Who is he/she?
Ian Fry is the chief climate change negotiator for Tuvalu. His impassioned speech on behalf of Tuvalu at the 2009 United Nations climate summit in Copenhagen garnered major media attention. During the conference’s plenary sessions, he pleaded or consideration of the “Tuvalu Protocol” calling for strengthening of the Kyoto Protocol and sharply limiting greenhouse gas emissions in hopes of containing global temperature rise to within 1.5 degrees Celsius – far more than developed nations were proposing. Mr. Fry is the spokesperson for the Alliance of Small Island States on matters relating to land use, land use change and forestry and more generally on issues relating to mitigation in the consideration of future climate change regimes.

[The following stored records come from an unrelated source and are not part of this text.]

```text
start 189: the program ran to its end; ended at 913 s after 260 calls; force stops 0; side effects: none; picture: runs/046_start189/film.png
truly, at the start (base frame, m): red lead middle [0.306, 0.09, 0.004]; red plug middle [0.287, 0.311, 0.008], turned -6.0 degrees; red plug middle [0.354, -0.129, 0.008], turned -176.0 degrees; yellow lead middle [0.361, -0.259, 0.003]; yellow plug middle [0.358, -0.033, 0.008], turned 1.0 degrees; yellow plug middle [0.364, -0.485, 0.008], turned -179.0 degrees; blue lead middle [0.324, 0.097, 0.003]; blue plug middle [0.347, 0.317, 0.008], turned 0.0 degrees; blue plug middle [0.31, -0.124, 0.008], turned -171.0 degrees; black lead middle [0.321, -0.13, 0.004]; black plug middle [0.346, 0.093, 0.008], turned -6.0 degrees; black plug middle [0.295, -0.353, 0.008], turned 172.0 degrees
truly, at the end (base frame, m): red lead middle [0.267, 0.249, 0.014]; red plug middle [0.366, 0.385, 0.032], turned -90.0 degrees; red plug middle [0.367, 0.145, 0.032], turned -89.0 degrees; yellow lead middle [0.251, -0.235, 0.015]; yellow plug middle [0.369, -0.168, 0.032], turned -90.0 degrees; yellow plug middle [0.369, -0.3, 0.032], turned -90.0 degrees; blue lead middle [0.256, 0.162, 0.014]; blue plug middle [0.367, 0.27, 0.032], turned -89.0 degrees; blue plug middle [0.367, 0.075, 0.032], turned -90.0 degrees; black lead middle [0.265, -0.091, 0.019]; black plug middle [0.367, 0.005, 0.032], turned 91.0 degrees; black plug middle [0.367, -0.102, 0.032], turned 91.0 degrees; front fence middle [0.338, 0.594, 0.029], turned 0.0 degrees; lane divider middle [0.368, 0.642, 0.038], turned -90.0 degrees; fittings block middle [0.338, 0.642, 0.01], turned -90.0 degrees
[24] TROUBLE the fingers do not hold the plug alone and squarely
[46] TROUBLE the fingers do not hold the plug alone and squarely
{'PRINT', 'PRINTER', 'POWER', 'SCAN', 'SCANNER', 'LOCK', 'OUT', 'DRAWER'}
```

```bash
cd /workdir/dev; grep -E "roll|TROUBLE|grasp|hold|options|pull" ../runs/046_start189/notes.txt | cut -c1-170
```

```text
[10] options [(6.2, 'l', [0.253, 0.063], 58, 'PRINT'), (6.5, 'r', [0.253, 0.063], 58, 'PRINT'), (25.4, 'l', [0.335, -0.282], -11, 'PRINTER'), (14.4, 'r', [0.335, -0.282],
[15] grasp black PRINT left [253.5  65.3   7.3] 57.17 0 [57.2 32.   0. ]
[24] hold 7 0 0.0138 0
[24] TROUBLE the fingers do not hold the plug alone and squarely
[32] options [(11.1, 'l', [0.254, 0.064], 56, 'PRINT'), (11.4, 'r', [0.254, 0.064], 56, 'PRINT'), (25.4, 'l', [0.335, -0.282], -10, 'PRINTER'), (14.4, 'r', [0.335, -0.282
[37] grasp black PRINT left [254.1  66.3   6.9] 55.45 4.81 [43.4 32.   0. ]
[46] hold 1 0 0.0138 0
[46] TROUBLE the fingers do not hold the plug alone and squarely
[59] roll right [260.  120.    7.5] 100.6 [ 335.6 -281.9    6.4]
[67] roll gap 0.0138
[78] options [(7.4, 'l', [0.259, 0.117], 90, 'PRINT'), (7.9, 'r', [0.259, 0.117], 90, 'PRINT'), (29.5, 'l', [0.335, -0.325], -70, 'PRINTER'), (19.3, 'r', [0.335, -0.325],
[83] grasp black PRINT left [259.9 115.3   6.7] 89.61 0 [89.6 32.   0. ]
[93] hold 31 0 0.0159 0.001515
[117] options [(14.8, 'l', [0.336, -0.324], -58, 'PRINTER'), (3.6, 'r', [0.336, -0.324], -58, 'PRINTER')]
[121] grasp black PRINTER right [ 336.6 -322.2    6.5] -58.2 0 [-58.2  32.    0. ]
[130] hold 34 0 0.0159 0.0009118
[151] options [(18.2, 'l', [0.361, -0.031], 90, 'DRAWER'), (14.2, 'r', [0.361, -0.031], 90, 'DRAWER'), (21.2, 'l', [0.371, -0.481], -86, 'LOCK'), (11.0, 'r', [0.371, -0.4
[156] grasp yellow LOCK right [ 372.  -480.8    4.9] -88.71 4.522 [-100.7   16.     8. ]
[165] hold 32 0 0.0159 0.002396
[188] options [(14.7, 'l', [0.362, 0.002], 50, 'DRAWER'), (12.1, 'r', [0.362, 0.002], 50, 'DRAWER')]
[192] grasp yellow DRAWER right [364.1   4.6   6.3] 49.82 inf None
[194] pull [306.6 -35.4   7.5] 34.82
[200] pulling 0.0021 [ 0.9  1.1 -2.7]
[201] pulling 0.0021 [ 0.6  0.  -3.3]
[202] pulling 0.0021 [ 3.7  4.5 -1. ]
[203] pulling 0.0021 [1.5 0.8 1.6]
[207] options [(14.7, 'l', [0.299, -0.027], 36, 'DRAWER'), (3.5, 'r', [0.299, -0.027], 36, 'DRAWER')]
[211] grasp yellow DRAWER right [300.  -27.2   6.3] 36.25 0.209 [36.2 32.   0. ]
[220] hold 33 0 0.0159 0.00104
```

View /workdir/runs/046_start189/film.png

Did we speak with him/her?
No
Profession:
International Environmental Officer for the Environment Department of the Government of Tuvalu
Nationality:
Australian
Important Publications/Articles on Tuvalu:
Interview for the World Watch Institute, here.
Fry’s emotional plea for Tuvalu at the Copenhagen Conference (2009), here.
How did he get involved in Tuvalu?
Ian Fry has held his current position as international environmental officer for the government of Tuvalu for the past 11 years. Before, he worked for the Earth Negotiations Bulletin and Greenpeace, when he met the Prime Minister of Tuvalu and was asked to brief him on climate change. Following this meeting, Mr. Fry was invited to join the Tuvalu delegation at the 1997 climate negotiations in Kyoto and has endeavored on behalf of Tuvalu ever since.
(What methods does he use?)
His take on the controversy:
Tuvalu and other low-lying island states have been put in grave danger as a result of the adverse effects of climate change. He believes that binding agreements need to be made by world leaders in order to save Tuvalu from disappearing.
Quotations:
“The fate of my country rests in your hands”
“It is an irony of the modern world that the fate of the world is being determined by some senators in the US Congress.”